Abstract

Preterm births and respiratory distress syndrome (RDS) are associated with pulmonary vascular disease and altered myocardial function. We serially assessed up to 1year of age the effects of RDS on global and regional myocardial function of preterm infants, compared to preterm and term controls using conventional echocardiography parameters, tissue Doppler velocities and deformation analysis. A total of 120 infants (30 preterm [PT] with RDS, 30 PT controls without RDS, and 60 term controls) underwent conventional and tissue Doppler echocardiography within 72hours of birth, at corrected term age for the preterm infants, at 1month corrected, and at 1year corrected age. At birth, compared to preterm and term controls, the PT-RDS group had decreased right ventricular (RV) long-axis function, systolic velocity, peak systolic strain, shorter pulmonary arterial acceleration time (PAAT), and lower ratio of PAAT to RV ejection time (PAAT:RVET). Preterm infants had left ventricular (LV) diastolic dysfunction at birth (lower early diastolic myocardial velocity, mitral E velocity, and mitral E:A ratio), and reduced long-axis systolic velocities and shortening.

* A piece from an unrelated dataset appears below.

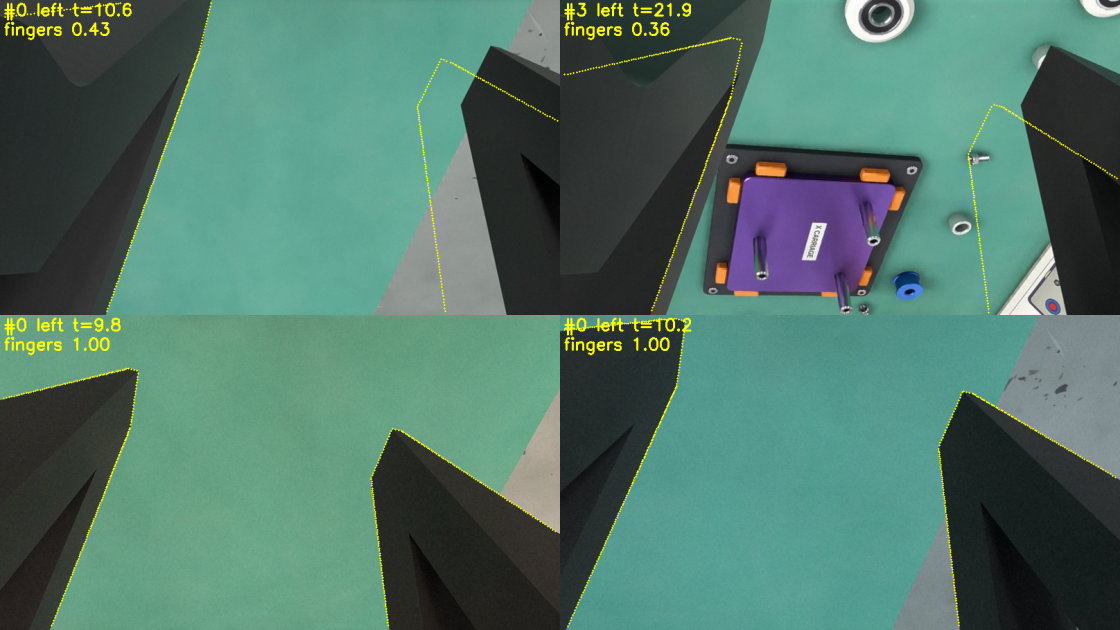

Differences between groups disappeared by 1month corrected age, except PAAT:RVET which remained lower in the PT-RDS group. At 1year, RV function was normal in PT-RDS apart from systolic strain rate, and LV function was normal apart from lower stroke volume and shortening, relative to body weight. PT-RDS had lower left and right ventricular systolic and diastolic function at birth which improved over time, suggesting postnatal maturation of cardiac function and resolution of lung disease.